香港人翻译起外文名字,一向生猛劲爆。迈克尔•乔丹叫米高佐敦,贝克汉姆叫碧咸,乔布斯叫贾布斯,观其用字,颇为桀牙拗口。但香港人振振有词,说港译名读音最准,非大陆译名可比。听来有理,但把大陆译做莫桑比克的那个东非国家,译成莫三鼻给,未免让人可怜东非那近2000万的人口。我一个朋友说,不知者乍看这4字,还以为一人姓莫,排行第三,被行了割鼻子的劓刑呢——好好一个国名,都给译出故事来了。
早年中国定译名,有个奇妙的原则:不管你来自地球哪里,叫啥姓氏,务必要入乡随俗,把名字译得合我中华上邦的意思。比如利玛窦先生,一个意大利人,若按当今译法,该叫里奇•马特奥;又比如被成吉思汗的花剌子模王阿拉乌丁•摩诃末,若按现在译法,该是阿拉丁•穆罕默德。但因为这两人译得太早,没法从坟里爬出来抗议,只得罢了。
中华上国是礼仪之邦。逼着外国人的姓名变成了中国字,当然也要礼敬有加,给点好字眼。比如19世纪中,英国首相全名叫亨利•约翰•坦布尔•帕尔默森。清朝直截了当,叫人家巴麦尊:还特意称个“尊”呢。大国译名,也好听之极。英国叫英吉利,法国叫法兰西,意大利、美利坚、德意志、瑞典、荷兰,这些清朝就定下来的译名,字眼都挑得堂皇典雅。其实按读音较真的话,法国按英语读音是弗朗斯,哪有法兰西这么好听?意大利也大可以叫伊塔利,但意思就不那么吉利了。美利坚这名,最初不过是阿美利加•韦斯普奇先生远航到彼,马马虎虎,拿自己姓氏定的名,哪里承想就意思丰富,美而且利,还坚起来了。瑞士、瑞典如果搁到今日,多半会被按音译成斯维策兰、斯维登,祥瑞典雅之意,那就荡然无存。又比如,华盛顿这名字华贵繁盛,可是读音本该是沃辛顿;英国首都,英语读音更接近朗登,但一被译成伦敦,立刻就伦理敦厚、从容温雅了。
是故早年间的译名既不统一,所以读音古怪者有之,比如莫三鼻给;优美典雅者有之,比如枫丹白露,法语原意是蓝色泉水,读音更接近“封太纳布勒”,如此译来,实是神来之笔。
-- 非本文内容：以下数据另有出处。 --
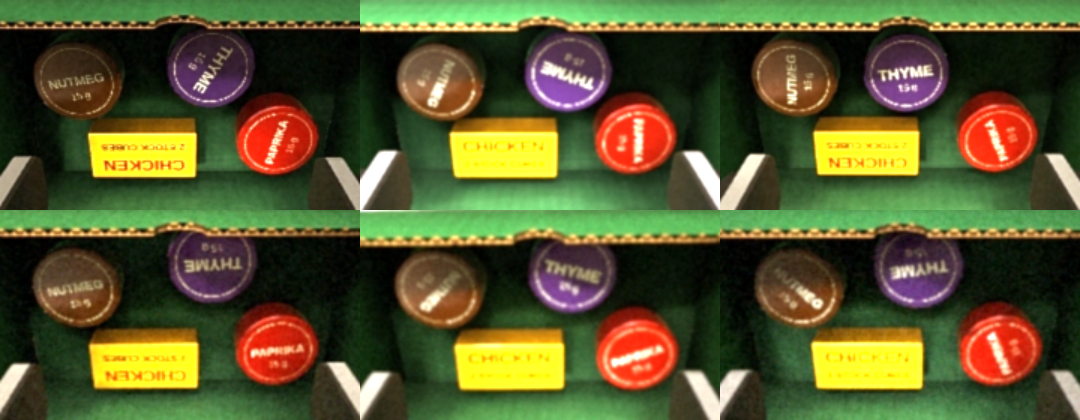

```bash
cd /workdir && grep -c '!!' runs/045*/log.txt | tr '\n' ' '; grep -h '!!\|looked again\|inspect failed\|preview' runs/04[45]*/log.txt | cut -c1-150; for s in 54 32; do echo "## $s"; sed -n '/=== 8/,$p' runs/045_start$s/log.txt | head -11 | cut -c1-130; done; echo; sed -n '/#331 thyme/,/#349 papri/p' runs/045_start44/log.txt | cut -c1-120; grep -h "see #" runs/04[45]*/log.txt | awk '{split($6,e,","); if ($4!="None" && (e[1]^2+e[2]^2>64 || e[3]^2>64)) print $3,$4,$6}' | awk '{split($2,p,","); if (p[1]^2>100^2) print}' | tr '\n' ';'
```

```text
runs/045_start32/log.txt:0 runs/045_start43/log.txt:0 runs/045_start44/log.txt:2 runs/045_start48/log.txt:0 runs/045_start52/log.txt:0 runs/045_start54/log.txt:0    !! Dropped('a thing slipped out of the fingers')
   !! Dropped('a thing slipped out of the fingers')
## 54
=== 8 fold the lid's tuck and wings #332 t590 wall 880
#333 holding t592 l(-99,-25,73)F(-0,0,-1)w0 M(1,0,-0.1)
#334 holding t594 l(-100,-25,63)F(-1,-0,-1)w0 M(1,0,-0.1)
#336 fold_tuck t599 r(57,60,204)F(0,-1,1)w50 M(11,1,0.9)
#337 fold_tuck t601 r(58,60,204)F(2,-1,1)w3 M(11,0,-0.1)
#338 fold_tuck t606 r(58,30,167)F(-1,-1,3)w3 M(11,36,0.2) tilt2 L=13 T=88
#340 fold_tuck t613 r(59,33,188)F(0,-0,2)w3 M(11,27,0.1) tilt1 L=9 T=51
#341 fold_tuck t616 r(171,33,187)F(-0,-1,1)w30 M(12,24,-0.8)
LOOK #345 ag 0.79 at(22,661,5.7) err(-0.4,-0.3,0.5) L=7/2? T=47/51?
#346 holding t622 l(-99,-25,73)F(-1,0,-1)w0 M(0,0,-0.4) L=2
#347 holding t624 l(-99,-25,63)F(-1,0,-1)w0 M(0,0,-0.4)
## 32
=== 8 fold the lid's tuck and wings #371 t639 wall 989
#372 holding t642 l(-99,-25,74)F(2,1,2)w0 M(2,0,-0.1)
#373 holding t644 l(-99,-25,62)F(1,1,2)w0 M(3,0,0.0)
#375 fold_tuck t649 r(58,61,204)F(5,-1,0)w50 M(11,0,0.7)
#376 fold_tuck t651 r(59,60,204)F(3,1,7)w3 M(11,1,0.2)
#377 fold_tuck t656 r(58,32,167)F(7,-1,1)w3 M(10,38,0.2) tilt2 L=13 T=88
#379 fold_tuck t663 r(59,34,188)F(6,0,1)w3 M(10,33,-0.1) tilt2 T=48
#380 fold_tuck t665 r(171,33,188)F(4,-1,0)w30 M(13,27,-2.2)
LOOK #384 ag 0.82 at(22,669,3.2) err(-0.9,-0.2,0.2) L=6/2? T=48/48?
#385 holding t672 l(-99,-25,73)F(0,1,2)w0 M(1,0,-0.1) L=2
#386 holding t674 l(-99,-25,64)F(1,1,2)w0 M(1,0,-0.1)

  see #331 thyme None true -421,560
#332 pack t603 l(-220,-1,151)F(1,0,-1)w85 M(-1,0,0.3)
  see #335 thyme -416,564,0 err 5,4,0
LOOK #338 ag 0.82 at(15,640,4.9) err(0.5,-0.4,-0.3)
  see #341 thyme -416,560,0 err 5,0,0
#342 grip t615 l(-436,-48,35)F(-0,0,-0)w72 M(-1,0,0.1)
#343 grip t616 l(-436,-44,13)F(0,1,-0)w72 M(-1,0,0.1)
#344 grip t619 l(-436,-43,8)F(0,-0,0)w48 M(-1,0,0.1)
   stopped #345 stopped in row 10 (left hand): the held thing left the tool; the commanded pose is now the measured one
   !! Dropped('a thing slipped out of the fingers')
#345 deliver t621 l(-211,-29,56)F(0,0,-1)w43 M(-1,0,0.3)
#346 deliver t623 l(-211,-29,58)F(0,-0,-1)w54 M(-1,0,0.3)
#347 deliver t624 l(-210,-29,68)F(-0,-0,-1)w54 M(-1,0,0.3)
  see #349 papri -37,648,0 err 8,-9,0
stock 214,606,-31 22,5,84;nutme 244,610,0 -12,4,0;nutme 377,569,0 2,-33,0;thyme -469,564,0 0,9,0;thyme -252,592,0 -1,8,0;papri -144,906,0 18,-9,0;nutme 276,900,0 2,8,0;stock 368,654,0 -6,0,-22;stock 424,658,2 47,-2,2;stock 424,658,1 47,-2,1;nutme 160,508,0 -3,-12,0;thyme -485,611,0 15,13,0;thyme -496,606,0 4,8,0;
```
又比如,徐志摩将佛罗伦萨译做翡冷翠,逸清沁碧,绝妙好词。又比如1903年的《官场现形记》里,提到勃兰地、魏司格两种酒,是指白兰地和威士忌了。民国时有些奇怪的译法,比如雨果在鲁迅笔下,被呼做“嚣俄”。有些报刊为显得风流雅驯,热心地把托尔斯泰译成陶思道,把果戈里译成郭歌里——不知道的,真以为前者是饱学宿儒,后者是风流诗人——两个地道书香门第中国人呢。又晚清时,把拿破仑译做拿破轮,还出过考试题:《项羽拿破轮论》。有士子不通外务,真以为让项羽去拿破轮子,上来就想当然发感慨:“以项羽拿破轮,是大材小用,其力难施,其效不著,非知人善用之举也!”